Editorial – The elusive effect of water and sanitation on the global burden of disease. Tropical Medicine and International Health, Feb 2014.
by Wolf-Peter Schmidt, Department of Disease Control, Faculty of Infectious and Tropical Diseases, London School of Hygiene and Tropical Medicine, Keppel St, London WC1E 7HT, UK. Tel.: +44-20-7636 8636, E-mail: Wolf-Peter.Schmidt@lshtm.ac.uk
About 2.5 billion people lack access to improved sanitation, and 1 billion have no access to any form of sanitation (UNICEF 2013). About 780 million people lack access to an improved water source, a figure that is based on a fairly generous definition incorporating little with respect to reliability, proximity and convenience of access (UNICEF 2013).

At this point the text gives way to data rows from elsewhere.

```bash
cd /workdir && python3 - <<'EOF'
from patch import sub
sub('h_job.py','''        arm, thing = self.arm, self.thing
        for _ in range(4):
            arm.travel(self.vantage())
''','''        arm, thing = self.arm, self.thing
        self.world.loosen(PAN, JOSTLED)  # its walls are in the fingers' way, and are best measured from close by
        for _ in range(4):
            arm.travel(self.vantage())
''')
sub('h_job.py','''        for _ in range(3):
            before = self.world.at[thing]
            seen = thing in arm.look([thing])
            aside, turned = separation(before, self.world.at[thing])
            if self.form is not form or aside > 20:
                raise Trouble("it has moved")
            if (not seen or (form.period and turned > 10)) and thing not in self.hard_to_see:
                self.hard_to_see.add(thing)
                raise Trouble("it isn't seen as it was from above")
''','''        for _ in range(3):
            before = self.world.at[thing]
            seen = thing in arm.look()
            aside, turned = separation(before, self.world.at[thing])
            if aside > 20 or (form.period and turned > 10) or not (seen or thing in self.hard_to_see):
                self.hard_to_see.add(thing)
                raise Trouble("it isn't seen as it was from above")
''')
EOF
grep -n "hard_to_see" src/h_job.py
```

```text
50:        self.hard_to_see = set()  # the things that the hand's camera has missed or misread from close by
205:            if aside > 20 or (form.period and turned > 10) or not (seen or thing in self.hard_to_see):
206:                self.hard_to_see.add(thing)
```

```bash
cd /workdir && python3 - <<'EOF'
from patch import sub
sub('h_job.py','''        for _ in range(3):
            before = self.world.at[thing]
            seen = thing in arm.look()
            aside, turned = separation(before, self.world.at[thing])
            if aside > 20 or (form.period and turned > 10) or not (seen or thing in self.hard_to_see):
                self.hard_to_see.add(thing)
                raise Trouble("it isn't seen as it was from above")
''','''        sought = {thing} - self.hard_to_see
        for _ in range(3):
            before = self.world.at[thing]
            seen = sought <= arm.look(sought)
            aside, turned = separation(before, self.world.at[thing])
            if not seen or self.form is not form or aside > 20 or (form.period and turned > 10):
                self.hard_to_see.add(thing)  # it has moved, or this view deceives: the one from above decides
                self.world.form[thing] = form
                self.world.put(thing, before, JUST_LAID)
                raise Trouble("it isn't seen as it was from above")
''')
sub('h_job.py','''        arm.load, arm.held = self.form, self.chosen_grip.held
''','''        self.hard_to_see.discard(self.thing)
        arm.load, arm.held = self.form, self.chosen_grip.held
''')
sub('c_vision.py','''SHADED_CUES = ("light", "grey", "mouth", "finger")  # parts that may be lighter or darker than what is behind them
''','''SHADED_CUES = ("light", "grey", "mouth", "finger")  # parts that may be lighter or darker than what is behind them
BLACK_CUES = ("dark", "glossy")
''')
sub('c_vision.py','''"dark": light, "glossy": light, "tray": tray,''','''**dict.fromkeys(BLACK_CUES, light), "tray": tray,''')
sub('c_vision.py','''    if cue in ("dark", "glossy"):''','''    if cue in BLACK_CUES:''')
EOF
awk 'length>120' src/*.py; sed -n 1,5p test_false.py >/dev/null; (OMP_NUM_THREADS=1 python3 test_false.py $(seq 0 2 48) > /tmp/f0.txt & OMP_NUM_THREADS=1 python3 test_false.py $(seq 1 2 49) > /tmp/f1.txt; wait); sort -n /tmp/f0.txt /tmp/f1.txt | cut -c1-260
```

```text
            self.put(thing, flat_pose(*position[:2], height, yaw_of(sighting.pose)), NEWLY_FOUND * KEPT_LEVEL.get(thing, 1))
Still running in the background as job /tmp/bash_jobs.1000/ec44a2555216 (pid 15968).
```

While the ancient Romans may already have been aware of it (Bradley 2012), water and sanitation came to be regarded as key to improve health in the growing cities of Europe and America in the late 19th and early 20th centuries. A number of notable observational studies were carried out that even with the limited epidemiological tools available at the time all but proved the direct link between water, sanitation and health (Snow 1860; Pringle 1910). By contrast, in the early days of development aid in the post-colonial era, water and sanitation were often not regarded as a health issue, but primarily provided with the aim of making people’s life easier and enable developmental activities. Whoever tried to argue for more investment on health grounds was faced by a lack of epidemiological studies conducted in low-income settings, which led to a renewed interest in research from the 1970s.
Simple before/after and case-control studies to evaluate water and sanitation programmes
The studies on water and sanitation conducted in low-income settings since the 1970s were usually simple in design (Rubenstein et al.1969; Aziz et al. 1990; Zhang et al. 2000, 2005; Azurin & Alvero 2007). Typically, a programme to improve water access would be implemented in one or two villages, with latrine construction and some form of hygiene education being provided at the same time. Disease (for example diarrhoea, schistosomiasis or soil-transmitted helminths) would be measured at baseline and then again after the intervention. A couple of not too distant villages with ‘similar socio-economic conditions’ would have been followed up as a control group. Allocation of the intervention was unlikely to be random. Villages might have received the intervention because they had many diseases or were the poorest in the region. They might have been chosen for having been the least or the most accessible, the politically most influential or the most neglected. The commonly small number of allocated villages enabled a close supervision of the intervention, assuring that everything was carried out according to plan. However, the within-village (‘-cluster’) correlation of disease meant that statistically not much could be made of any difference between intervention and control arm if there were <5 or 6 villages on either side. Accounting for the baseline levels of disease allowed strengthening the causal inference (Norman & Schmidt 2011), but only to some extent. Larger, randomised studies were deemed unfeasible given the logistical and engineering complexities involved, and the low budgets available at the time.